Максимилиан сообщает своим людям, что хочет присутствовать любой ценой, даже если во время этого путешествия ему придется распроститься с жизнью. Пророческие слова. Императорский обоз едет вниз по Дунаю, погода стоит плохая, настроение у императора не лучше. Он признается своим советникам, что он, наверное, никуда бы не поехал, если бы не нашел в себе силы для путешествия сейчас. Он чувствует себя плохо, все слабее и слабее. 25 июня он открывает работу рейхстага, после нескольких вступительных речей сам берет слово. Он производит на слушателей огромное впечатление силой слов, которыми описывает турецкую угрозу, она все ближе и все ужаснее. Нужно прийти к соглашению, чтобы не оказалось сломленным все христианство. Непосредственно после этого начинаются переговоры между князьями-протестантами и католиками, а также папскими легатами. То были долгие, коварные и утомительные дебаты. Максимилиан кажется очень усталым, воздух Регенсбурга не идет ему на пользу, жалуется он, и хочется вернуться в Вену.

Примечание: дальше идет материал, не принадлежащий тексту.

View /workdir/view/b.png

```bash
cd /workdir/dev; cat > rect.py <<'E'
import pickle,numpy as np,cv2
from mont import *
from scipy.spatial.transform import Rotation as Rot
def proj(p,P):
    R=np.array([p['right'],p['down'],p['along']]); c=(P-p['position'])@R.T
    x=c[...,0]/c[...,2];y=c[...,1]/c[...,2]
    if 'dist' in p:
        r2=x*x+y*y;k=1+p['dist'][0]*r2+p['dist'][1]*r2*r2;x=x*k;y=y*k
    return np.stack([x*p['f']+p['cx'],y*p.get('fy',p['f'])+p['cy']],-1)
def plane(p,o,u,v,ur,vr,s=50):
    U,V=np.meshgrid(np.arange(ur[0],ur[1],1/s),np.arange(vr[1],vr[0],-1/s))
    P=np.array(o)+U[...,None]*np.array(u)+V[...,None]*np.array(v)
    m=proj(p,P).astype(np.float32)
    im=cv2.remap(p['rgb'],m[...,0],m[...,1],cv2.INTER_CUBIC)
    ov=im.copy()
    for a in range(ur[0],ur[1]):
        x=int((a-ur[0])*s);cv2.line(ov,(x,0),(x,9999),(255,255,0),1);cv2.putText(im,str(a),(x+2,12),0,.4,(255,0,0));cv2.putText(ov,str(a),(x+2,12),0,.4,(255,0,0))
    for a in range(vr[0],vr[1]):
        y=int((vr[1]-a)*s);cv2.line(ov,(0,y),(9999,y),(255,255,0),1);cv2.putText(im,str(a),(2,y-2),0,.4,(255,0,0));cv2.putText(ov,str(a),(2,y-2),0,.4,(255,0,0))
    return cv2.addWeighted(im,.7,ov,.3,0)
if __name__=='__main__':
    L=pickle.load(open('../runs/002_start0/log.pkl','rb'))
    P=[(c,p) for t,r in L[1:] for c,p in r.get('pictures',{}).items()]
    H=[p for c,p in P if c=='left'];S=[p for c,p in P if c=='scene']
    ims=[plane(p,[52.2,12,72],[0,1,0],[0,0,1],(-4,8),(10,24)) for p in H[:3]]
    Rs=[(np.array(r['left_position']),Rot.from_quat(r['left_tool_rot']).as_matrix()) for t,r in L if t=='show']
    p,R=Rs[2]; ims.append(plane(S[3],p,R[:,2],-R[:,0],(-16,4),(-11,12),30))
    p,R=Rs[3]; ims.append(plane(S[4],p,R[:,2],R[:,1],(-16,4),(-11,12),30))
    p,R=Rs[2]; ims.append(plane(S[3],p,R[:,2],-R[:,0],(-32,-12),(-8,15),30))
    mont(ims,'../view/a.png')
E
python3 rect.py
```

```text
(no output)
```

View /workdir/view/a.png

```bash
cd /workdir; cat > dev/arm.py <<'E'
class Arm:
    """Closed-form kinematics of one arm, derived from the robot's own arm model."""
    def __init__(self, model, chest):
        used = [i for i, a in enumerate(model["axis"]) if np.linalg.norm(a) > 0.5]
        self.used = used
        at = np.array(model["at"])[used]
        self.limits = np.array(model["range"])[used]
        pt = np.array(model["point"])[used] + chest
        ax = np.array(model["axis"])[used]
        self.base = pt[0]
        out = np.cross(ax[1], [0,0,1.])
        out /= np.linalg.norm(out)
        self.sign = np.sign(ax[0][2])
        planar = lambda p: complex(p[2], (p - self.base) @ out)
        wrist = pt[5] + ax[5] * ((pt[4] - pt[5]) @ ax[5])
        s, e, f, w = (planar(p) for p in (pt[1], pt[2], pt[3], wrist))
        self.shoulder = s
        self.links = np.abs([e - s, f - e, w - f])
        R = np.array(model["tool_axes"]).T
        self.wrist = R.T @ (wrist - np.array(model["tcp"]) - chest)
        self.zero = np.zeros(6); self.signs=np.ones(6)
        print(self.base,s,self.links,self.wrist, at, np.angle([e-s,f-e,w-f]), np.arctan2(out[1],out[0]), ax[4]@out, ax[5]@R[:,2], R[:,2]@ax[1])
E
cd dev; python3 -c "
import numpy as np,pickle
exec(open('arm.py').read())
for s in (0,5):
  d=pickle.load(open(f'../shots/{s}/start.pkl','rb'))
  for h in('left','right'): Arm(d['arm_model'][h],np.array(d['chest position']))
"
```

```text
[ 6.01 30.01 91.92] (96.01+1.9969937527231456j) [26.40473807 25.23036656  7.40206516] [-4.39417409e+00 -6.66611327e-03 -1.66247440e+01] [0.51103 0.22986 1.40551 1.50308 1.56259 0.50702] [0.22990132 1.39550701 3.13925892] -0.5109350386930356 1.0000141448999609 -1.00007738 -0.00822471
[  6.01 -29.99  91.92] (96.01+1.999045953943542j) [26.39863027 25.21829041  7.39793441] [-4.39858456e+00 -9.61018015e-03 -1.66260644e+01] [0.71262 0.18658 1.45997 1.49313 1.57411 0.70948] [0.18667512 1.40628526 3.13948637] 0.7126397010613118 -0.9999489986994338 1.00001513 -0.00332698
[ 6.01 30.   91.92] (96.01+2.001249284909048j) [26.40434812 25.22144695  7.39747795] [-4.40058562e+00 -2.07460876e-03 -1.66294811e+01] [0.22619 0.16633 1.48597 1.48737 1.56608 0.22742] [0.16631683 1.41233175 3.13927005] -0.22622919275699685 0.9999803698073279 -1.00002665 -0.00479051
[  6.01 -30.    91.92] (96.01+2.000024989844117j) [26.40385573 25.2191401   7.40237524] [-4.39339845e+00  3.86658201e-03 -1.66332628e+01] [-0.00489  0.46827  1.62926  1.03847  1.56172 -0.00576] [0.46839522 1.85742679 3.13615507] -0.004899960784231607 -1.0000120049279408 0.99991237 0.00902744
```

В конце июля у него неожиданно появляется геморрой. Август проходит без проблем, однако в ночь с 29 на 30 у него обостряется мочекаменная болезнь, сопровождаемая ускоренным сердцебиением, и продолжается эта болезнь аж до 5 сентября. В этот день он с сильными болями выталкивает из себя камень величиной с оливковую косточку.

– Впрочем, 5 сентября – это судьбоносная дата для Максимилиана, господин мастер. Если вы помните, я вам рассказывал: именно в этот день десять лет назад умер Сулейман, а Максимилиан не узнал об этом. И в последующие дни он потерпел военное поражение от турок, что навеки разрушило его авторитет.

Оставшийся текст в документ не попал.